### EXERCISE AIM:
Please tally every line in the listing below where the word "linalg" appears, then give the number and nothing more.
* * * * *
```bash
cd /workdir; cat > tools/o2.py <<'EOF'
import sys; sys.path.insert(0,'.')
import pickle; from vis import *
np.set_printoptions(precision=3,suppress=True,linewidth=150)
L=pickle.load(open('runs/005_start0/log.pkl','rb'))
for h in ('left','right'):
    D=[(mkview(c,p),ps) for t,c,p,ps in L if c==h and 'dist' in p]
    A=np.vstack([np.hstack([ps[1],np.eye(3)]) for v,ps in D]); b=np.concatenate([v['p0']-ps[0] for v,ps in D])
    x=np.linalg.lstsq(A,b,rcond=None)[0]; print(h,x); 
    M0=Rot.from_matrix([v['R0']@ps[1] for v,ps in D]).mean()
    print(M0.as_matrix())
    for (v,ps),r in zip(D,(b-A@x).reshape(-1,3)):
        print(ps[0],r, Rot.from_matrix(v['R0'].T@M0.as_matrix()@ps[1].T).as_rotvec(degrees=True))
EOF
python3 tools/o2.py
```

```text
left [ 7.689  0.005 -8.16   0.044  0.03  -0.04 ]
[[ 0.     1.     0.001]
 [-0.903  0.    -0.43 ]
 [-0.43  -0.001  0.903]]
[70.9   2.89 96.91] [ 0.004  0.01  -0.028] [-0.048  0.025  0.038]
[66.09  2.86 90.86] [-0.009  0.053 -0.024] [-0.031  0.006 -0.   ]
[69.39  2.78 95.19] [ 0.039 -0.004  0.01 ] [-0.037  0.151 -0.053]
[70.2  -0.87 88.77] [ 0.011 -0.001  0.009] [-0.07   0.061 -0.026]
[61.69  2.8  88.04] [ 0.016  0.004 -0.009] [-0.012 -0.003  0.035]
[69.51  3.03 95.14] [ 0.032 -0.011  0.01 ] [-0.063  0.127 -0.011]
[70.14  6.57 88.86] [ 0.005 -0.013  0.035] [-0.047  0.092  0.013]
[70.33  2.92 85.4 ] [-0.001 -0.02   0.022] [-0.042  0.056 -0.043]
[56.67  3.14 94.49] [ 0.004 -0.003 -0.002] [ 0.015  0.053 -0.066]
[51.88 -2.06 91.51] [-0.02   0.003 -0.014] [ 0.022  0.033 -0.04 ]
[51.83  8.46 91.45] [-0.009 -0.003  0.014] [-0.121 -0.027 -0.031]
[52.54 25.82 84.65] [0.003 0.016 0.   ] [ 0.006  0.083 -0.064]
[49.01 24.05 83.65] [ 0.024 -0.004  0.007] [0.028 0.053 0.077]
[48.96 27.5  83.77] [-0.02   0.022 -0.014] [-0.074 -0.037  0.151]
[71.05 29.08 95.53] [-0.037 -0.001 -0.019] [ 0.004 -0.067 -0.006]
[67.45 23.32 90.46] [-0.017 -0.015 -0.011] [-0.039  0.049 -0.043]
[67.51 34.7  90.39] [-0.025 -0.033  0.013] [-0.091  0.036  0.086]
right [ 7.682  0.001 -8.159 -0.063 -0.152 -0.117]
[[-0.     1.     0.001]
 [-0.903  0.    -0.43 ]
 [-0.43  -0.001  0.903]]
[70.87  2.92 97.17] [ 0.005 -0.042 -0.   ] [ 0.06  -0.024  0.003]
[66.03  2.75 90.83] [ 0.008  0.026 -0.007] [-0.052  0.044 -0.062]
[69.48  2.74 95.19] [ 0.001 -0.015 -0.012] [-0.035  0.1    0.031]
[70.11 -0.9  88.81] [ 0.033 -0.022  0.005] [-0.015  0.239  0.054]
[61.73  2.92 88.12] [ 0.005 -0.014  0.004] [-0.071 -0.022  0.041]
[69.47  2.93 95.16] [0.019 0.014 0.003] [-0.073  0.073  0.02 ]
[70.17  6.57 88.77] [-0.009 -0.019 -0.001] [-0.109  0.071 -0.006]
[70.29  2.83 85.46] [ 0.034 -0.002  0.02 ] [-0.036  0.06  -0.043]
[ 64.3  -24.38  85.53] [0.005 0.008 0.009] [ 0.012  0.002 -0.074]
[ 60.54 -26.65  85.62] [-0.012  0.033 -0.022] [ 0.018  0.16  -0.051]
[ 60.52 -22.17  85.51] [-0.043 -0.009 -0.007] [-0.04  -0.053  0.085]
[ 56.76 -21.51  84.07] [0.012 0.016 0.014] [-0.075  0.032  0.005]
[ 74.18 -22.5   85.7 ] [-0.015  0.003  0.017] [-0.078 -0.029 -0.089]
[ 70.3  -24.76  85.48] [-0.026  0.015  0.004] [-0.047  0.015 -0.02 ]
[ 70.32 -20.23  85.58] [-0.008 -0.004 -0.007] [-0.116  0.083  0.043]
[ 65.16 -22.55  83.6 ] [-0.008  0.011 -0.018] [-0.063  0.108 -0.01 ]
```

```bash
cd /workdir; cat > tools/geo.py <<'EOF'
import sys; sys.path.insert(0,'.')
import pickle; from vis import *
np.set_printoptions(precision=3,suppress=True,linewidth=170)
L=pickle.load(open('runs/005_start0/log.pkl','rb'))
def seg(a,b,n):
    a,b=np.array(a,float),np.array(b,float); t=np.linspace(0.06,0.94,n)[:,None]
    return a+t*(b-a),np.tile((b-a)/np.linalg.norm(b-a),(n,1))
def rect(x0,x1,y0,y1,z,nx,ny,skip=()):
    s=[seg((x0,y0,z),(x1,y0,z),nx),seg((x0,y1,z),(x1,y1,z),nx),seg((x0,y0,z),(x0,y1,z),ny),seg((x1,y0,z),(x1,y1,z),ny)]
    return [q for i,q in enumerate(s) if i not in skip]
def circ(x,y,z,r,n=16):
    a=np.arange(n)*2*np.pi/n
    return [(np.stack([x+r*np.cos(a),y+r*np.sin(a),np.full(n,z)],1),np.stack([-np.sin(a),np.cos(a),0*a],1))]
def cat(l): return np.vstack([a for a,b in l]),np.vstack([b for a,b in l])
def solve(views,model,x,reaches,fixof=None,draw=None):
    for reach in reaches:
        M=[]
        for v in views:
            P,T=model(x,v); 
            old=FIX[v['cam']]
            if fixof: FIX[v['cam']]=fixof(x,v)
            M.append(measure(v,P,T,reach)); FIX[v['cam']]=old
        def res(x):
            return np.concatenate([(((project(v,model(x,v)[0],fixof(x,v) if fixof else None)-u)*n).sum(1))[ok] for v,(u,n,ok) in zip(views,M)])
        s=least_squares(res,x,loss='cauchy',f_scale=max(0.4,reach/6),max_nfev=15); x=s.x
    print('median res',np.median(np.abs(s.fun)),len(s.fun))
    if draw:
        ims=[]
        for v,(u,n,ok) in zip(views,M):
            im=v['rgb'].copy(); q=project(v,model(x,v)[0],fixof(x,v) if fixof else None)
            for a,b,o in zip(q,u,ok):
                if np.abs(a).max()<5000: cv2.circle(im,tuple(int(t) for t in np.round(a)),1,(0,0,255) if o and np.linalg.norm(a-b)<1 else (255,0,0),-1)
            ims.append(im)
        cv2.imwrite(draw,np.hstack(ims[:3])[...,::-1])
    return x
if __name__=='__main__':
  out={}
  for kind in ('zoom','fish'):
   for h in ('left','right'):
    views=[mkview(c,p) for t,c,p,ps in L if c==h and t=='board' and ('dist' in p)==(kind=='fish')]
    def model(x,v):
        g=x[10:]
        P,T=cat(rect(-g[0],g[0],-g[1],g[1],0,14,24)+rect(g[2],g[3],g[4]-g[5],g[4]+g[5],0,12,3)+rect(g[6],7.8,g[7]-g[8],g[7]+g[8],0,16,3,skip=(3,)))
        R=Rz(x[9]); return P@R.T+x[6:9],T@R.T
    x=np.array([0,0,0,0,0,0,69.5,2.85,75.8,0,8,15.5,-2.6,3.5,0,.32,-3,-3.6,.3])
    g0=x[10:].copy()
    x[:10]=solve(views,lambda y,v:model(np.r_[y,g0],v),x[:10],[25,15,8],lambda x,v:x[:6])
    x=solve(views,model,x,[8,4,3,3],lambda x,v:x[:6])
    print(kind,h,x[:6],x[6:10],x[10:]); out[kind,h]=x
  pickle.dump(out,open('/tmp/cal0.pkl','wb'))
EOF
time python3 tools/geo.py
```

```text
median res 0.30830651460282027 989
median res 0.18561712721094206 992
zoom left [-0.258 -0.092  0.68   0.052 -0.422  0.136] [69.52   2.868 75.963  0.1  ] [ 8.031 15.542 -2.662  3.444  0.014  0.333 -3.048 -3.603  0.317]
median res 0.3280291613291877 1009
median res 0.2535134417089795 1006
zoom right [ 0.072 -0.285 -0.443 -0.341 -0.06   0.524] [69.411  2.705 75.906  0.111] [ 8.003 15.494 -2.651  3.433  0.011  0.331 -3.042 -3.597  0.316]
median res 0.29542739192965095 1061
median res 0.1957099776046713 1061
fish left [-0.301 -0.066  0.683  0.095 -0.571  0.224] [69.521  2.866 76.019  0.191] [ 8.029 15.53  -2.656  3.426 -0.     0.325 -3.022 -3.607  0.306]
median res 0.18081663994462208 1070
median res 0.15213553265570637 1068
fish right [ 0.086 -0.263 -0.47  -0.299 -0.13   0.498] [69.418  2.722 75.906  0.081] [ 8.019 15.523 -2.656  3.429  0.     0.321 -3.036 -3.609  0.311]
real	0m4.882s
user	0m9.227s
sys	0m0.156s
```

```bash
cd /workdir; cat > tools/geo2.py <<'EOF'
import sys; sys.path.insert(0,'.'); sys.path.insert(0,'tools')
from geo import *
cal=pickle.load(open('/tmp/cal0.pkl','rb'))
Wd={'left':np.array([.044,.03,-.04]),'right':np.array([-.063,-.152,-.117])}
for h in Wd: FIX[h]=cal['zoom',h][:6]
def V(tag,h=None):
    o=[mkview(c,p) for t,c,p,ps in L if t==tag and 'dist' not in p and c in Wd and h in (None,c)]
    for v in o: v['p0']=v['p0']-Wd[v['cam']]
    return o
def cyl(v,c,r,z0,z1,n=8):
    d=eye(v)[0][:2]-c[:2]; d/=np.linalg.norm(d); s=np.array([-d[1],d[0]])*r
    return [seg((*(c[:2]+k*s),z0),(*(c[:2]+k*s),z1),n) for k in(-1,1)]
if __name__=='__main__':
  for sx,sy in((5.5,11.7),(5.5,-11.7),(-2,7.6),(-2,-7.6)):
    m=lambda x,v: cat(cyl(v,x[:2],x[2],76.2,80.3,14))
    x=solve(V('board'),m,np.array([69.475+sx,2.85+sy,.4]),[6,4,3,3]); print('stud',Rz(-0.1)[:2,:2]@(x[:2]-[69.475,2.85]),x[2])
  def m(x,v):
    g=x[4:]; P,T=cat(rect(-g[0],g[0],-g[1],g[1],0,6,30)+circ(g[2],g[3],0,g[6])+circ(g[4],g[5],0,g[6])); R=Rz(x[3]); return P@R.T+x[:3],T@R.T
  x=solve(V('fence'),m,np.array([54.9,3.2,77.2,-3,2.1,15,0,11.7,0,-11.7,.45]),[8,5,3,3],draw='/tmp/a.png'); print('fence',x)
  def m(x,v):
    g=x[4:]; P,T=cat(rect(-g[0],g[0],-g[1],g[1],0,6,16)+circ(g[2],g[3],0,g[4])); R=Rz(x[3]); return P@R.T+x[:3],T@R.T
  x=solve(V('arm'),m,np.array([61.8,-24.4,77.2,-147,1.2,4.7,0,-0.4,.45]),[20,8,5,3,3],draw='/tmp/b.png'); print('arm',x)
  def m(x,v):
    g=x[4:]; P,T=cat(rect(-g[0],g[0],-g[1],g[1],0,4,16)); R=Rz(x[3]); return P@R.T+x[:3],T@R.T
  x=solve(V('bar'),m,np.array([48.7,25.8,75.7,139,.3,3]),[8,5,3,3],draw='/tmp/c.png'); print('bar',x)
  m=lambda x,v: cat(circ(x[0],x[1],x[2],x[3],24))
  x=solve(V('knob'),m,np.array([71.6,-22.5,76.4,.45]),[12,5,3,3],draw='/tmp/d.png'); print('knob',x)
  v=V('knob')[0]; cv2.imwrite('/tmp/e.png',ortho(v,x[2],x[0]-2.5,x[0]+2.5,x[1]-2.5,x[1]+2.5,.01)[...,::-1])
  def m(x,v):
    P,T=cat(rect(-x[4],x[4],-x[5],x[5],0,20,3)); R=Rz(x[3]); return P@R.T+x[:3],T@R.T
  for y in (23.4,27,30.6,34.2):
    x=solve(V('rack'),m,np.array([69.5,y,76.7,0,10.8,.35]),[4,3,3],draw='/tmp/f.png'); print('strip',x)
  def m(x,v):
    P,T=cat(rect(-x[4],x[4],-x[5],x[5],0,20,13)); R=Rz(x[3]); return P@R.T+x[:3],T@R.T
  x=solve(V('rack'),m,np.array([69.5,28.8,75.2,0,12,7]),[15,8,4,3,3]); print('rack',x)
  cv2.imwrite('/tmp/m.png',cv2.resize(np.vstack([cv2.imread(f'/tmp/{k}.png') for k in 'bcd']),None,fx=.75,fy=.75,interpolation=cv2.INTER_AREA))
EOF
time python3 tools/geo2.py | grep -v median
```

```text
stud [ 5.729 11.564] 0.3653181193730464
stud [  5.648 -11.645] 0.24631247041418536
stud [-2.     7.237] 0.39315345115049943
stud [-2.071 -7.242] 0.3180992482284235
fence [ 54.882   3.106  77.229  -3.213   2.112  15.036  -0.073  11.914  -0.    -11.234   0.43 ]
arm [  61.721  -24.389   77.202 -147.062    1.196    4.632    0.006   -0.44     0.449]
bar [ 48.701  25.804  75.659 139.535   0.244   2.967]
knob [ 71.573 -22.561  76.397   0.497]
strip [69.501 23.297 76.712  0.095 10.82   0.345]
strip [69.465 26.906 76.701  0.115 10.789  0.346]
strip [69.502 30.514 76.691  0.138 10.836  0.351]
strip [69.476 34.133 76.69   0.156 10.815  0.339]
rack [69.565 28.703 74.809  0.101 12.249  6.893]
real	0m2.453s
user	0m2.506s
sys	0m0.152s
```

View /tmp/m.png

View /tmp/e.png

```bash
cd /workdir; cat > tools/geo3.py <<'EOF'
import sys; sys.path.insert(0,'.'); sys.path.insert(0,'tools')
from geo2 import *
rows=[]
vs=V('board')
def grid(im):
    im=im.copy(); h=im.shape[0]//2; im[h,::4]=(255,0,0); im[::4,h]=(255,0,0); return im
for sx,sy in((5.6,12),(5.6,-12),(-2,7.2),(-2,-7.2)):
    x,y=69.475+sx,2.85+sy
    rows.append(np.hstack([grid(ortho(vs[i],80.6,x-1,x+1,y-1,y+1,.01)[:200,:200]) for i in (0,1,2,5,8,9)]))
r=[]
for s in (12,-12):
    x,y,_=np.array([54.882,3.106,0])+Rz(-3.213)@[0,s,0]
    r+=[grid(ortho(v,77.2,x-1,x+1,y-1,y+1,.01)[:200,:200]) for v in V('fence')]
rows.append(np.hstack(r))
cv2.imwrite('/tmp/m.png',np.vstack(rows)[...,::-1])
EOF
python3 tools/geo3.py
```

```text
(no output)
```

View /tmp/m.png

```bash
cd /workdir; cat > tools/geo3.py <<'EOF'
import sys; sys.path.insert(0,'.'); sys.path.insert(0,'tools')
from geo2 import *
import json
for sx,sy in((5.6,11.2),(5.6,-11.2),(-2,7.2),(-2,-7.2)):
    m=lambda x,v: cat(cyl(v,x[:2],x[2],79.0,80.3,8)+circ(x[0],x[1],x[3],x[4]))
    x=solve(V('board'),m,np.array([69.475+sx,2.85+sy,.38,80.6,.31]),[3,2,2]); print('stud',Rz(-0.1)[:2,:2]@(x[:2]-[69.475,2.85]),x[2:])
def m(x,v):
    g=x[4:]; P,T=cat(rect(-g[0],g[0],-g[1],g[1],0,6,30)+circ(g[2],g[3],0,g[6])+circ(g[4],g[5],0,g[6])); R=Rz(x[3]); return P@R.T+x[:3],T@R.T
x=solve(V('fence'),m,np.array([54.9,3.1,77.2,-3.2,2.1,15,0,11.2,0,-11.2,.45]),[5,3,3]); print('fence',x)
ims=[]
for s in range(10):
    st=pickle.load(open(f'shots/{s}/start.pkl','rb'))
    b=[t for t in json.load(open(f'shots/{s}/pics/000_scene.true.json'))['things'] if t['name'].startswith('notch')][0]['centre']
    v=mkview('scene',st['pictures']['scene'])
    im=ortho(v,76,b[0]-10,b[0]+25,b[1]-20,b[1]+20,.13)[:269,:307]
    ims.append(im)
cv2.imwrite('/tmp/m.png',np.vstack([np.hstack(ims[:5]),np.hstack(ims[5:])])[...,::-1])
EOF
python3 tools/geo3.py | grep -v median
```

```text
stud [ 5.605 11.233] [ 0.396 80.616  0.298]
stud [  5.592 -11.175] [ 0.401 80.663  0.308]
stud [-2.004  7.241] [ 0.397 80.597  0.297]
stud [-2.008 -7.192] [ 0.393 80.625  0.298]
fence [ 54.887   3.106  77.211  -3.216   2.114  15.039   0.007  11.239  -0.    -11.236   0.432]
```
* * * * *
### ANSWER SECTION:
4